O início da década de cinquenta foi a sua primeira prova de fogo ao ser perseguido, juntamente com o seu irmão, Jayme Miranda, este dirigente do PCB, pelo govenador Arnon de Mello (UDN). Eles passam a viver na clandestinidade, em Recife, assim, escapam da prisão.
A sua vida é marcada pela alternância entre clandestina e perseguição política com períodos de legalidade e exilio. O retorno à vida legal acontece com a anistia aos presos e perseguidos políticos em 1979. Nilson Miranda se reintegrou às atividades profissionais, sociais e políticas.
O mandato parlamentar de vereador durou o tempo de um relâmpago em céu azul de tão curto, sendo eleito em 1962, empossado em janeiro de 1963 e, no dia 3 de abril de 1964, a Câmara Municipal cassou o seu mandato. Posteriormente, foram suspensos os direitos políticos por dez anos.

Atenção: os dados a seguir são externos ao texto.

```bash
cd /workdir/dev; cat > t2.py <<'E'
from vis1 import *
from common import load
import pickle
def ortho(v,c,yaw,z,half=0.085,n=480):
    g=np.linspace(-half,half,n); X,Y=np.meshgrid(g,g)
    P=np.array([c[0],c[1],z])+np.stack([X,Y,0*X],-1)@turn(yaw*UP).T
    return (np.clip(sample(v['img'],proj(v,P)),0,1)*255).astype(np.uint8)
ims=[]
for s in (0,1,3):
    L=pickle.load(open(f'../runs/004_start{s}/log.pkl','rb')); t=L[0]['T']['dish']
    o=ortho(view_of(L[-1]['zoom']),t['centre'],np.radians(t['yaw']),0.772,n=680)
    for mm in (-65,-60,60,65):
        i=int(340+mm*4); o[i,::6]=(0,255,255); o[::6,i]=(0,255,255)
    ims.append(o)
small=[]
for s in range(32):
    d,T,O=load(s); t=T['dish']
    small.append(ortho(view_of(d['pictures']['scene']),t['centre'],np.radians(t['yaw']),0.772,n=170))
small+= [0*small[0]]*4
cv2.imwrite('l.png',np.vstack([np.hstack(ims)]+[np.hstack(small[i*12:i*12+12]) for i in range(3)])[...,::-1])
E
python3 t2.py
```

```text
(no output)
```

Em apenas um ano e três meses no mandato, Nilson Miranda protagonizou debates acalorados entrecortados com denúncias contundentes. A sua coragem pessoal e política, às vezes temerárias, não o deixou entre os políticos que eram vistos com indiferença pelos adversários.
Denunciou a interferência do Instituto Brasileiro de Ação Democrática (IBAD), longo braço e cofre da Agência Central de Inteligência dos EUA (CIA), financiando campanhas eleitorais e ações governamentais do aliado eleito governador de Alagoas, general Luiz Cavalcante. As relações do IBAD com a elite alagoana não permitiu que a Câmara instalasse uma Comissão Parlamentar de Inquérito (CPI) para investigar as atividades do financiador das campanhas.
As reformas de base lançadas pelo presidente João Goulart (PTB) se deram num momento em que o governo estava sob cerco político no Congresso Nacional. No cenário internacional, os EUA preparavam o golpe em aliança com militares, políticos conservadores, empresários brasileiros e estrangeiros com empresas instaladas no Brasil. Além da imprensa que vociferava contra o governo reformista.
O múltiplo militante Nilson Miranda, que, presidia o Sindicato dos Radialistas de Alagoas, era dirigente do Comando Geral dos Trabalhadores (CGT), da Federação Nacional dos Radialistas, do PCB e vereador. Pareciam sem fim as suas tarefas, além de escrever artigos e matérias no A Voz do Povo.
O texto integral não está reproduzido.